Die WM 2014 war kein Zufall, sondern ein typisch deutsches Produkt. Der Titel ist ein Verdienst von vielen - aber besonders der von Bundestrainer Joachim Löw, meint Hajo Schumacher.
Jawoll. Geschafft. Endlich wieder Weltmeister. Das wurde aber auch Zeit. Acht Jahre hat das Projekt Pott gedauert. Nun ist er da, verdient wie nie.
Nach einem 1:0 gegen die Argentinier ist der Pokal zurückgekehrt ins deutsche Wohnzimmer. Mit einer Präzision und Zuverlässigkeit, die manchem Produkt „Made in Germany“ gut täte, spielte sich die deutsche Elf durchs Turnier, ohne viel Dusel, mit taktischer Brillanz, extremer Fitness, erwachsen, entspannt und mit reflektierter, nicht tumber Disziplin. Für diese Mannschaft muss man sich nicht schämen – mehr Kompliment geht in Deutschland nicht.

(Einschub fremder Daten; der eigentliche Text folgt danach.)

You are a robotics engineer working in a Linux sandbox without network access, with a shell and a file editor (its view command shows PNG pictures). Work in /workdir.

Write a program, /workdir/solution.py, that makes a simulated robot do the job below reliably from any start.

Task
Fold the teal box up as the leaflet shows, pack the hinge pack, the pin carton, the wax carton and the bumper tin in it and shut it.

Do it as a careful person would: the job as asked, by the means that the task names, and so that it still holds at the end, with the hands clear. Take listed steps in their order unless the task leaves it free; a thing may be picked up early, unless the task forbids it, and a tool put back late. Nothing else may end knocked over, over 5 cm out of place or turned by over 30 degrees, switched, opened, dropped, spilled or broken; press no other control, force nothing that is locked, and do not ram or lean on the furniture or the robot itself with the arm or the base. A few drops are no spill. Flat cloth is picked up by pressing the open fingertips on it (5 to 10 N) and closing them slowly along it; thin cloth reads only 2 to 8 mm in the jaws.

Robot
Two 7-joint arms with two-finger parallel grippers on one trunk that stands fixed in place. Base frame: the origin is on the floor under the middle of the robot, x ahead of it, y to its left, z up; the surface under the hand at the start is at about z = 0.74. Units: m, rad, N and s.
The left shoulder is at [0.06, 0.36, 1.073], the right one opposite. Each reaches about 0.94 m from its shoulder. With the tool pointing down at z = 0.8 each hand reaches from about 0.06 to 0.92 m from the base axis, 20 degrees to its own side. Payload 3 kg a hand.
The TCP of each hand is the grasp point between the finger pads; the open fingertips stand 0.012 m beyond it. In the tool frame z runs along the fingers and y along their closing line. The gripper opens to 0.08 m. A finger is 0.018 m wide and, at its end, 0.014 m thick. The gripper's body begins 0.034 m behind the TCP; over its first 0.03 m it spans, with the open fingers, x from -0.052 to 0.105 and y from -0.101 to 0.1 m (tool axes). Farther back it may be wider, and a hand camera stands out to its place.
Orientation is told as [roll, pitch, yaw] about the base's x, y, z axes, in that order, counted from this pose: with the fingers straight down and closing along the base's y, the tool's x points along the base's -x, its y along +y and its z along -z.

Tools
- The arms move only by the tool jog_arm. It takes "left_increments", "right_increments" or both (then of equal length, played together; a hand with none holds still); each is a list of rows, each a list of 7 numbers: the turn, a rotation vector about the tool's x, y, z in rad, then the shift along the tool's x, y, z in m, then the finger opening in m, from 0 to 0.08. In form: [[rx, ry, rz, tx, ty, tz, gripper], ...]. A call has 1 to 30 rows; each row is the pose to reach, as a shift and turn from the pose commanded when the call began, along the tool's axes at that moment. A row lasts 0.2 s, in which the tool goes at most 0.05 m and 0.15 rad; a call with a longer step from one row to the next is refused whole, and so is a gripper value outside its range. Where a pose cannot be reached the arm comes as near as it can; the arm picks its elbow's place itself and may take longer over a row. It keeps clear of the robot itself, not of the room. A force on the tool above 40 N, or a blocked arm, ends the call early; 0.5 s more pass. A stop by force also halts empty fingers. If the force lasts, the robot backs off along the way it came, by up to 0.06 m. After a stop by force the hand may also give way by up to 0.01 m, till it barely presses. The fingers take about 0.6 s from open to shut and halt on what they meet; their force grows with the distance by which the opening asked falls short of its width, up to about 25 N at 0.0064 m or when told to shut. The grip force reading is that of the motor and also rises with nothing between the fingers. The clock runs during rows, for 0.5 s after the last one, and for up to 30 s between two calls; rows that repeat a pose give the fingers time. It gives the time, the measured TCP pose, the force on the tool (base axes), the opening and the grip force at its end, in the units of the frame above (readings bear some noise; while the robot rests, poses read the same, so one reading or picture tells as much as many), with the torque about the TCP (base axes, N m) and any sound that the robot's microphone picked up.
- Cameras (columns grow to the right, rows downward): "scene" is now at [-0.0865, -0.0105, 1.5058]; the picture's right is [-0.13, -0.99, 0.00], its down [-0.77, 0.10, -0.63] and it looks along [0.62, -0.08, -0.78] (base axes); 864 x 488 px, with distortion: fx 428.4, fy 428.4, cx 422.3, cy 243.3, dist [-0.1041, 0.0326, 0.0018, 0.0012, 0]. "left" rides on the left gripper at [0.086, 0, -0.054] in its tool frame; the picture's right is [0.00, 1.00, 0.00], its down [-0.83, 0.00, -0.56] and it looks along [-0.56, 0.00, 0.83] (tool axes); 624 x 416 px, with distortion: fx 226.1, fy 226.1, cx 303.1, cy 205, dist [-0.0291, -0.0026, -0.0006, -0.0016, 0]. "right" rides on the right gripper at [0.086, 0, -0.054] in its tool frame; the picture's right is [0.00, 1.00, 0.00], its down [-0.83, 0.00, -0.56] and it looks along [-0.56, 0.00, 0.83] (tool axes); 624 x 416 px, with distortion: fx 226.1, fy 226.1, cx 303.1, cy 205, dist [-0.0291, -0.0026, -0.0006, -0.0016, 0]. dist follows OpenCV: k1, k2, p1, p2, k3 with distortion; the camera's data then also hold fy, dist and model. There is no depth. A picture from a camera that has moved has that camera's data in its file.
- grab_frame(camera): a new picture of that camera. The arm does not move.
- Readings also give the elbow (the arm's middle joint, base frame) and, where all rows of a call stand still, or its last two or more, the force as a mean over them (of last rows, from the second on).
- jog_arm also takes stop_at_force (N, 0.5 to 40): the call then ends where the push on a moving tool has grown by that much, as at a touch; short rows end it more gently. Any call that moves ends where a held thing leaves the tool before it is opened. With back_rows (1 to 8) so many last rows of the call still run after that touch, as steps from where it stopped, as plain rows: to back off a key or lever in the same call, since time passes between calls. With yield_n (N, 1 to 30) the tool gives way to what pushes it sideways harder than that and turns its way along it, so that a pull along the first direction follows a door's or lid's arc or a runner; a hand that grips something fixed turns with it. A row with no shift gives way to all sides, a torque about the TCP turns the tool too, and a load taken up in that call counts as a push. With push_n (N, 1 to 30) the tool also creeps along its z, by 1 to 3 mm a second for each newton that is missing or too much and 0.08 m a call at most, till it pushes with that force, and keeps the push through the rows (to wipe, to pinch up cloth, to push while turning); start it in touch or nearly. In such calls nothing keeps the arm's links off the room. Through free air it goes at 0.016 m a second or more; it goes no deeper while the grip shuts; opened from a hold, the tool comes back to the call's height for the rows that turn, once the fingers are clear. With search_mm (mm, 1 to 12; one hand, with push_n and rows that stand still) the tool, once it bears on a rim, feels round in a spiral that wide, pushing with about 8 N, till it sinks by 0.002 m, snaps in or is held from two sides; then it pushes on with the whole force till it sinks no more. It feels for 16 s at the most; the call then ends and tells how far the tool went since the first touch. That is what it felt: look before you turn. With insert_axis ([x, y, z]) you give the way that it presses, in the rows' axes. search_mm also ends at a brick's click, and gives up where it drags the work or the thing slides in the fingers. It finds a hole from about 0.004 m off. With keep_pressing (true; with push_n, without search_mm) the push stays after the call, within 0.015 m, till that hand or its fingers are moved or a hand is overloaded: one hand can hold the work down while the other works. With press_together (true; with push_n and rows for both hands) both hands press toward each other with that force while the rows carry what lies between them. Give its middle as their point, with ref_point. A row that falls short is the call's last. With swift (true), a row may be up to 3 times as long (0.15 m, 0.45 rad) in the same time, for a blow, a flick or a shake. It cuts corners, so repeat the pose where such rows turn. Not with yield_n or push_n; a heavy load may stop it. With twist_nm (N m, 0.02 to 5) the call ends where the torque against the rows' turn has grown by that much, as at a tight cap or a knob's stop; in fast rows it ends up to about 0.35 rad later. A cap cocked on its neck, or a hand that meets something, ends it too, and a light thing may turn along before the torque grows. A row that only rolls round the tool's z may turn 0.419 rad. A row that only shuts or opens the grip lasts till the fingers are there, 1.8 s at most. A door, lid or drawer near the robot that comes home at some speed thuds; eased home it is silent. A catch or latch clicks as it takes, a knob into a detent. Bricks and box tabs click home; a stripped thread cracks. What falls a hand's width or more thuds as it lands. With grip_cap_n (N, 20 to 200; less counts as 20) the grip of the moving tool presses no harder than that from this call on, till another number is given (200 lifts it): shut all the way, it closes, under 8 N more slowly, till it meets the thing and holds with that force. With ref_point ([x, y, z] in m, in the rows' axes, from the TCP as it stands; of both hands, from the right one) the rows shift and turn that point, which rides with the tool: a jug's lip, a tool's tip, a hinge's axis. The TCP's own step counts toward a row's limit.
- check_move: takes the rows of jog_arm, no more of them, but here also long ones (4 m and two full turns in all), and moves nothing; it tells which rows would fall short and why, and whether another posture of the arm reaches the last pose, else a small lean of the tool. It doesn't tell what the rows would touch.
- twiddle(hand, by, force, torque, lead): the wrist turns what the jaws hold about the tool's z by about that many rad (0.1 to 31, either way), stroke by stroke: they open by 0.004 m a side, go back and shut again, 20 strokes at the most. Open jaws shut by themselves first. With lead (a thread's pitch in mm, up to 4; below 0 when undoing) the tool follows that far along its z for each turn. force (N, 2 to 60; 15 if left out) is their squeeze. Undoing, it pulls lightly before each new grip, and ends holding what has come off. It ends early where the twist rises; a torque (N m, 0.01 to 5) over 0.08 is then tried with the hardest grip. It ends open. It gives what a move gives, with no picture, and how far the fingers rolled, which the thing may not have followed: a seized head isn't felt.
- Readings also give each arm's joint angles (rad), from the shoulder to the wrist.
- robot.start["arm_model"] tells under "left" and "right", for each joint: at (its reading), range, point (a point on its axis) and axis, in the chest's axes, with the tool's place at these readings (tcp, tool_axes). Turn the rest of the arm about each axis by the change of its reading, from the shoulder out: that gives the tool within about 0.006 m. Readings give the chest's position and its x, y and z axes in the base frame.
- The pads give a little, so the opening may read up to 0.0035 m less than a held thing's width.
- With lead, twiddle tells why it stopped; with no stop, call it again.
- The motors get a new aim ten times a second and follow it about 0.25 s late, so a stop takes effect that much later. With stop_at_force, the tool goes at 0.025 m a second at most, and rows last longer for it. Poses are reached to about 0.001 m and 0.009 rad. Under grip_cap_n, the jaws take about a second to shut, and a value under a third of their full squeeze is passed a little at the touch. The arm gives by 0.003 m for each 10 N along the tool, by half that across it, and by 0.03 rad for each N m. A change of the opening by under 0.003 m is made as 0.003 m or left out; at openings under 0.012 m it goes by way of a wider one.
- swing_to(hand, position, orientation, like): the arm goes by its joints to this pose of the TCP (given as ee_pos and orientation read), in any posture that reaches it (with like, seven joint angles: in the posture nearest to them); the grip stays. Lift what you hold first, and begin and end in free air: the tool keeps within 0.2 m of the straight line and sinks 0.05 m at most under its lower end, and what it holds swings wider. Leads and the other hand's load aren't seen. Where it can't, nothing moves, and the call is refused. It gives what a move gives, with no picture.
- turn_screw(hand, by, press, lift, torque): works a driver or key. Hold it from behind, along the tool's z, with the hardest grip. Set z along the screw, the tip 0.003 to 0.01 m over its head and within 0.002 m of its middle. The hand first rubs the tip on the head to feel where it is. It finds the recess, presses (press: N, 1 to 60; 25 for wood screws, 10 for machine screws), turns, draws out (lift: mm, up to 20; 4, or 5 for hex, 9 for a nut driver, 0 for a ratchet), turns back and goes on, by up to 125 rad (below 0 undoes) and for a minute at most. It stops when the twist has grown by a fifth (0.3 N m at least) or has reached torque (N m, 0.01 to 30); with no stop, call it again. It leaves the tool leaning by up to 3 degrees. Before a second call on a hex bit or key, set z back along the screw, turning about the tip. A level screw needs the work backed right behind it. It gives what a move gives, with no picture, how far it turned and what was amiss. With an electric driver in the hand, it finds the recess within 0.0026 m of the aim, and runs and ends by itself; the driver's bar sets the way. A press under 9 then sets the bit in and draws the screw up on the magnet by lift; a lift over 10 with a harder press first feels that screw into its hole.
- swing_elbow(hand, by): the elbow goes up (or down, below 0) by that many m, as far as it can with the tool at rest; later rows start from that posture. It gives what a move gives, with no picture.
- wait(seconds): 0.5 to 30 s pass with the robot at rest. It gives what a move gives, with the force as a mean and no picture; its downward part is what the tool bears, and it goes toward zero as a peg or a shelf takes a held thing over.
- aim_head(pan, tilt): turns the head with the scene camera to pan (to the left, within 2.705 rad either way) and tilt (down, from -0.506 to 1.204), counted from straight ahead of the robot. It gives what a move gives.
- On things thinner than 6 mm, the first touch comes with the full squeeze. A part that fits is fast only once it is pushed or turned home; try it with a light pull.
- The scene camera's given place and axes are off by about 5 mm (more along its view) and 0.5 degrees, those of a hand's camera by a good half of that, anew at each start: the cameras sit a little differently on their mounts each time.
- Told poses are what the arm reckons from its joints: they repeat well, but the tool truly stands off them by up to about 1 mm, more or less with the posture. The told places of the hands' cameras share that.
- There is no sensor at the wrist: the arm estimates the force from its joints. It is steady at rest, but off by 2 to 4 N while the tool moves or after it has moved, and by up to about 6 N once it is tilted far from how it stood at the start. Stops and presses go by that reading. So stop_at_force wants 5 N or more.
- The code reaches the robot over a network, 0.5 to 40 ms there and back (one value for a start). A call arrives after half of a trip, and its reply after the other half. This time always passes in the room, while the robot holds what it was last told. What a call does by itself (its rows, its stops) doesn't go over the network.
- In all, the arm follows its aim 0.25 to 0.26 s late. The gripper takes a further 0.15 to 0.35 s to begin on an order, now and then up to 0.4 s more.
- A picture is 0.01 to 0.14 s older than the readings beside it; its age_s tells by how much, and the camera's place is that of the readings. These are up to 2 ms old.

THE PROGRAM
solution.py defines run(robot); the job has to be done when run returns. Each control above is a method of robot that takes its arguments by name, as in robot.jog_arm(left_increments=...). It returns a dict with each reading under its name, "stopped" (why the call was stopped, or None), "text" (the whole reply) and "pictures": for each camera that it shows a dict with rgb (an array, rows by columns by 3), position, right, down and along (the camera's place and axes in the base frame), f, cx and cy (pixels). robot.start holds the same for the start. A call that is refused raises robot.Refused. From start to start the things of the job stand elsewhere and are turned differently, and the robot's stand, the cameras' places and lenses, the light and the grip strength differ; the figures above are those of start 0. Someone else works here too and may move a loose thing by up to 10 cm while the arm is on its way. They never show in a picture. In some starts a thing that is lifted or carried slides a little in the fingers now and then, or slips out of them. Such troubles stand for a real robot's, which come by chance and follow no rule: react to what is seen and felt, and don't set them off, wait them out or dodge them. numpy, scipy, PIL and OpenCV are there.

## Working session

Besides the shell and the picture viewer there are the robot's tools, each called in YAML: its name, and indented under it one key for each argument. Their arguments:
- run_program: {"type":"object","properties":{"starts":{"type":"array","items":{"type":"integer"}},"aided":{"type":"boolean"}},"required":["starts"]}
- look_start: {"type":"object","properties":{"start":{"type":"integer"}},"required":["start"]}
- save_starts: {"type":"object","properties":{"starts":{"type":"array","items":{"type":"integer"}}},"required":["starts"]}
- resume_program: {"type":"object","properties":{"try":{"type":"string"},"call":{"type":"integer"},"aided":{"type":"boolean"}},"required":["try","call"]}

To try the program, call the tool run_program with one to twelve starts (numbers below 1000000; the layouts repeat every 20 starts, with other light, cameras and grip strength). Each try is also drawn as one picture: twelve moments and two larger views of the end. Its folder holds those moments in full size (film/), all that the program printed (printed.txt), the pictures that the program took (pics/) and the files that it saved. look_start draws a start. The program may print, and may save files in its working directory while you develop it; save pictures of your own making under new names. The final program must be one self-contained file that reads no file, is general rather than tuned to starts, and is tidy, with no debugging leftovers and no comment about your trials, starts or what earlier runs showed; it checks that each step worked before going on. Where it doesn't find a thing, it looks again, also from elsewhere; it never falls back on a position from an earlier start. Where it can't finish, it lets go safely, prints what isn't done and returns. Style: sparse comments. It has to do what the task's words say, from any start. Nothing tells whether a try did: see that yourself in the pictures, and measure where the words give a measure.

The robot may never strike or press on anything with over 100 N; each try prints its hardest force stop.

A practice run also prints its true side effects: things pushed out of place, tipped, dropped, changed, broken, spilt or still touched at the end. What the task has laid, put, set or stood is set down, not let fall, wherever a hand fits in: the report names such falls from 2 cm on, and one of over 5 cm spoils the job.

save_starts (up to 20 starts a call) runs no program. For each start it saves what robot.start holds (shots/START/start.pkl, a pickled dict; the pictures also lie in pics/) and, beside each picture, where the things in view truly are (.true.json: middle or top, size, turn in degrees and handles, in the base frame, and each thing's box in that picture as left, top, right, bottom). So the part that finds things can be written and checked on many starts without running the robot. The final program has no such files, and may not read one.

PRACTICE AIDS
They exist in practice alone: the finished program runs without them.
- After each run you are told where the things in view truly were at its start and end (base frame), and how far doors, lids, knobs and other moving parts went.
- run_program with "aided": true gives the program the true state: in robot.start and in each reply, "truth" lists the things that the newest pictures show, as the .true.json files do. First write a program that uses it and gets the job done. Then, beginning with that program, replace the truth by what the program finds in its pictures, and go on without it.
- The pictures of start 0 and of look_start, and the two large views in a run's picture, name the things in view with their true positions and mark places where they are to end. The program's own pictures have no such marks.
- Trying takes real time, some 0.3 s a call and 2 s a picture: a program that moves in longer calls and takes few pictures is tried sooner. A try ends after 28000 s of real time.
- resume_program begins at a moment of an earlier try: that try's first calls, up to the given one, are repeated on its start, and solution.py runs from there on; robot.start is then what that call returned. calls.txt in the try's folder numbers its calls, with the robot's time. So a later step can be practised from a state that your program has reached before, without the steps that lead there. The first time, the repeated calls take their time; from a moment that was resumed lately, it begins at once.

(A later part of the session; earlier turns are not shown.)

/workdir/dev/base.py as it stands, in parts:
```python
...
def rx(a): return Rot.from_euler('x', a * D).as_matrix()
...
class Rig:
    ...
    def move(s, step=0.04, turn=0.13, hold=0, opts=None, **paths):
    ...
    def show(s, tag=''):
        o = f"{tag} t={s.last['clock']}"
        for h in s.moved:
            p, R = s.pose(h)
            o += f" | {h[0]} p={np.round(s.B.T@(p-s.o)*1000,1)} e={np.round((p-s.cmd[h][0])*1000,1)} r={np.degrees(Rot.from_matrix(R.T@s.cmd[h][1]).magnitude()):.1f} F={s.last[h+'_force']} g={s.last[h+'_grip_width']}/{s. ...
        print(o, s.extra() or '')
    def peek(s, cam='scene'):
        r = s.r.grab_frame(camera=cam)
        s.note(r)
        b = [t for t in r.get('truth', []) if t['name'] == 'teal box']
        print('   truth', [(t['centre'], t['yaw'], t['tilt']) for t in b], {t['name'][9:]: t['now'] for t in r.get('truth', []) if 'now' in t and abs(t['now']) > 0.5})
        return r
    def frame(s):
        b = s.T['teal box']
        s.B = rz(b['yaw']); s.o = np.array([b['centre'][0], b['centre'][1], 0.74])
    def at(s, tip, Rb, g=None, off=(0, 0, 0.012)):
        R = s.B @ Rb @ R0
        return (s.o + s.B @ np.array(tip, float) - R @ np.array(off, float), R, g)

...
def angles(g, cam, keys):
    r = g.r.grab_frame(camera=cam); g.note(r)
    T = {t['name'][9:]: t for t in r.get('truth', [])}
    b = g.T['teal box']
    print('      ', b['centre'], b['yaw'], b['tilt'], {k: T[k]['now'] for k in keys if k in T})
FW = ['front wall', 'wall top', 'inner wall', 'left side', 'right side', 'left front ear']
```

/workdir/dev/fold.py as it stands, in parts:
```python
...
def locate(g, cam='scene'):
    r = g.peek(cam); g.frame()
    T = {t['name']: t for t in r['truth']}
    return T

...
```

Der Macher des Erfolges – wer hätte das vor vier Wochen gedacht – heißt Joachim Löw. Zurückhaltend souverän hat er diesen Start-Ziel-Triumph gebaut. Unbeirrt wie flexibel hat der Bundestrainer den Rhythmus des Turniers aufgenommen und die Grundregel der WM befolgt – mit jedem Spiel zu wachsen. Während anderswo Generale, Genies und Superstrategen selbstgefällig wirkten, hat Löw bewiesen, dass Erfolg keinen Sambazamba braucht, sondern Akribie, mediale Zurückhaltung, ein ordentlich sitzendes Hemd und ein loyales Team. Ob Manager Bierhoff, der dem DFB Millionen für professionelles Arbeiten abtrotzt, ob Chef-Stratege Siegenthaler oder Sportpsychologe Hermann, der die mentale Klebe für das Team liefert. Diese Mannschaft ist Weltklasse.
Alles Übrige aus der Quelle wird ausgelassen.